Чувствует себя пострадавшей в некотором смысле. Он что, хочет воспользоваться ее молодостью, наивностью и потерянностью?
С какой скоростью такие отношения приведут к краху карьеры?
Тут он почувствовал, что тоже засыпает. Отнес Ранульфа обратно в кроватку, затем отправился к себе в спальню, уютно устроился между углами и округлостями тела Фрэнки, а потом несколько дней не вспоминал о прочитанном рассказе.
Его по-прежнему приглашали на редакционный совет, но Дуг уже начинал сомневаться, а стоит ли туда вообще являться. Слово ему обычно давали последнему. А иногда у них даже не оставалось времени, чтобы обсудить книжный раздел.

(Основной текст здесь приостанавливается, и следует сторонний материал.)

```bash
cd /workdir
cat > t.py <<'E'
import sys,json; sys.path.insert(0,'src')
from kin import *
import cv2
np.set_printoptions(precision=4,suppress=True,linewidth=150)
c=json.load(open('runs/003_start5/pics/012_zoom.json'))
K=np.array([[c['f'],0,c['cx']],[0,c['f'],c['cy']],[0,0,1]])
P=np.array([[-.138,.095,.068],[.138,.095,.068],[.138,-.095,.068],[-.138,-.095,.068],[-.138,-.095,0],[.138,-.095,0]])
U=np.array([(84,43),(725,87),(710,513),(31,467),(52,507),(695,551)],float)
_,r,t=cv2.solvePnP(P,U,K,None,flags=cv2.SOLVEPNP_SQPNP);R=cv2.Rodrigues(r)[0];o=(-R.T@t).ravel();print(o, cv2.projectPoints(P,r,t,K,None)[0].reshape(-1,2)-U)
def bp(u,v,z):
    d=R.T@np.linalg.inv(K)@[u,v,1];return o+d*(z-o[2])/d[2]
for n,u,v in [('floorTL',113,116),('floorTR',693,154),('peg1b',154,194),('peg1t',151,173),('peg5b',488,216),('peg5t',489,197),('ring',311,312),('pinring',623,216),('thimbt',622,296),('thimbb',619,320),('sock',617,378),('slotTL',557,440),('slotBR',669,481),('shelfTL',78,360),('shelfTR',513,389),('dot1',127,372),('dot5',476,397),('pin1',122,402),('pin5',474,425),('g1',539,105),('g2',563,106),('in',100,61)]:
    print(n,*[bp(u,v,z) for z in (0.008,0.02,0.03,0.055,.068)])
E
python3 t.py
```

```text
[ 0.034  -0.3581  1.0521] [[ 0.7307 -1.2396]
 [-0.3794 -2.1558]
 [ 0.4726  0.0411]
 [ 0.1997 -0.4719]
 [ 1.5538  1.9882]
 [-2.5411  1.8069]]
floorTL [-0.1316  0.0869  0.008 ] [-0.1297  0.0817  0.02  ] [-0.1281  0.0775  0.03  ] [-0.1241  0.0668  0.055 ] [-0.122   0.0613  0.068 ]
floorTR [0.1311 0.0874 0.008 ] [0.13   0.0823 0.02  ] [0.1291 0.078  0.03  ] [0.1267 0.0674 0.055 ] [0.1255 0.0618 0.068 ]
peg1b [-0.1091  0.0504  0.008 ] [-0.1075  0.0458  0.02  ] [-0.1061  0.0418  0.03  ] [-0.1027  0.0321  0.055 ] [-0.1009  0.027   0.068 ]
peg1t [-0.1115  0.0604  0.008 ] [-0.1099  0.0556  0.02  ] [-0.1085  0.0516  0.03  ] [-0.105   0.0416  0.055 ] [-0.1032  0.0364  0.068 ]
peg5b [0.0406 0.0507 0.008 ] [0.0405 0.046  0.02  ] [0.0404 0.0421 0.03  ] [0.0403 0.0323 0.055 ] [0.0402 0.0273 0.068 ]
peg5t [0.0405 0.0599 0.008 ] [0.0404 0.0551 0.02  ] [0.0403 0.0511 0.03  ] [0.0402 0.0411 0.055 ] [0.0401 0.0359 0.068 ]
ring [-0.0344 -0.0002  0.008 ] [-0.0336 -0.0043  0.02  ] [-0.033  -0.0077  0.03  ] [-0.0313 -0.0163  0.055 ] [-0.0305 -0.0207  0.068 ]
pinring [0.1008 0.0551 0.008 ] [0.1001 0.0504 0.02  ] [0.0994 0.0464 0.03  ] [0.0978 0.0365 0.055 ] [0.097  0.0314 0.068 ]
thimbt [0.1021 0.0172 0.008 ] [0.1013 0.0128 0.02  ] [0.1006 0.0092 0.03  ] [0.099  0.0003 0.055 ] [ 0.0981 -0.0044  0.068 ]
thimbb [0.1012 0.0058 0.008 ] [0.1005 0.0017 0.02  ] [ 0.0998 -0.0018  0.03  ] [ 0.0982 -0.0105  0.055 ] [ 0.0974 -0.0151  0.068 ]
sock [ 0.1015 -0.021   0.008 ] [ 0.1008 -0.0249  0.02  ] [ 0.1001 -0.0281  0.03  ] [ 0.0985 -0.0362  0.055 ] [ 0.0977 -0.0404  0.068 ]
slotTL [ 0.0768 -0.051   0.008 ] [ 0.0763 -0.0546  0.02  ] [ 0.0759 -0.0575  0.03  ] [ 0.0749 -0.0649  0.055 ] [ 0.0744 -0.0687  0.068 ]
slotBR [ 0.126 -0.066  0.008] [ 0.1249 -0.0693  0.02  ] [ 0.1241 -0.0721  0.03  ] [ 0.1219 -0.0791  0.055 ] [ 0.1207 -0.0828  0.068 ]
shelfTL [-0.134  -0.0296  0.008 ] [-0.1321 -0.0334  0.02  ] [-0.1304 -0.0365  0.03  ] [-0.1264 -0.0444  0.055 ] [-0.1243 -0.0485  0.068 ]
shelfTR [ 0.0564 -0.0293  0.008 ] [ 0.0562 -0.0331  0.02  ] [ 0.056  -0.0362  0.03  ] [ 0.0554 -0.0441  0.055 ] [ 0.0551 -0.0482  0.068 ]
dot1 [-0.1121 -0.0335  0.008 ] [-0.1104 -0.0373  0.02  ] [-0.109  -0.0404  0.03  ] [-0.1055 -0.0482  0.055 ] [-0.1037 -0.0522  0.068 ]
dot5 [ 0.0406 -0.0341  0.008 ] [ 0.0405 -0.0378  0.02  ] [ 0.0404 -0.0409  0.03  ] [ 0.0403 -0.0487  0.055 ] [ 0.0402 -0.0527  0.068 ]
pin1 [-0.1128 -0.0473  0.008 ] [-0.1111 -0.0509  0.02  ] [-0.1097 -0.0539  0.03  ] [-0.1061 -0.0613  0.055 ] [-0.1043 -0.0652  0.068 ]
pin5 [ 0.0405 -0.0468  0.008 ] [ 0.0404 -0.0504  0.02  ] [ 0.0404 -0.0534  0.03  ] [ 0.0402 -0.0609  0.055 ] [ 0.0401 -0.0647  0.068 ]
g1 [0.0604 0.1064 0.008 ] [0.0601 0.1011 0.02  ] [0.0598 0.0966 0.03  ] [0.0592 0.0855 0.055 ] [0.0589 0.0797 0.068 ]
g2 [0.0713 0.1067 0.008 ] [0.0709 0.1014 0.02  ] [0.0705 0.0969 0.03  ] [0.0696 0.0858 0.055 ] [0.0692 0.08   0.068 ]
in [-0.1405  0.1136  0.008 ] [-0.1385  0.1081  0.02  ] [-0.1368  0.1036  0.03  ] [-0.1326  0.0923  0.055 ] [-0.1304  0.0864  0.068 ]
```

Во вторник, к примеру, новости промышленности значились первым пунктом в повестке дня. Опоздав, как всегда, главред рухнул на вращающееся кресло и мельком оглядел членов редколлегии, в заведенном порядке рассевшихся за круглым столом. Каждый с разной степенью нервозности — в зависимости от возраста, опыта и темперамента — дожидался внимания начальства.
— Итак… Джеймс, — начал главный. — Чем порадуете?
Джеймс Тайлер, новый редактор отдела бизнеса, был на одиннадцать лет моложе Дуга. Он окончил факультет экономики Королевского колледжа в Кембридже, в газете работал менее двух лет.
— Судьбоносный день для «Ровера». — Джеймс изъяснялся гладко и уверенно. — К пятнице «Алхимия и партнеры» обязаны оформить заявку. Скорее всего, уже сегодня они объявят о своих намерениях публично. Думаю, мы должны сделать очерк об их боссе: «Человек, который поедет на „Ровере“» — в таком духе.
— То есть дело уже решенное?
— Похоже на то.
Главный редактор никогда не улыбался. Однако изредка его глаза начинали хитро поблескивать, этот блеск появился и сейчас.
— Хотите сказать, — на Дуга он не глядел, даже не повернул головы в его сторону, но каким-то образом дал безошибочно понять, что обращается именно к нему, — что та потрясающая, эпохальная демонстрация прошла абсолютно впустую?
— Очевидно, так.
— Да ну! Неужто там, в Мюнхене, не читают нашу газету? Мы ведь даже поместили что-то на первой полосе, верно? Напомните-ка, кто писал материал?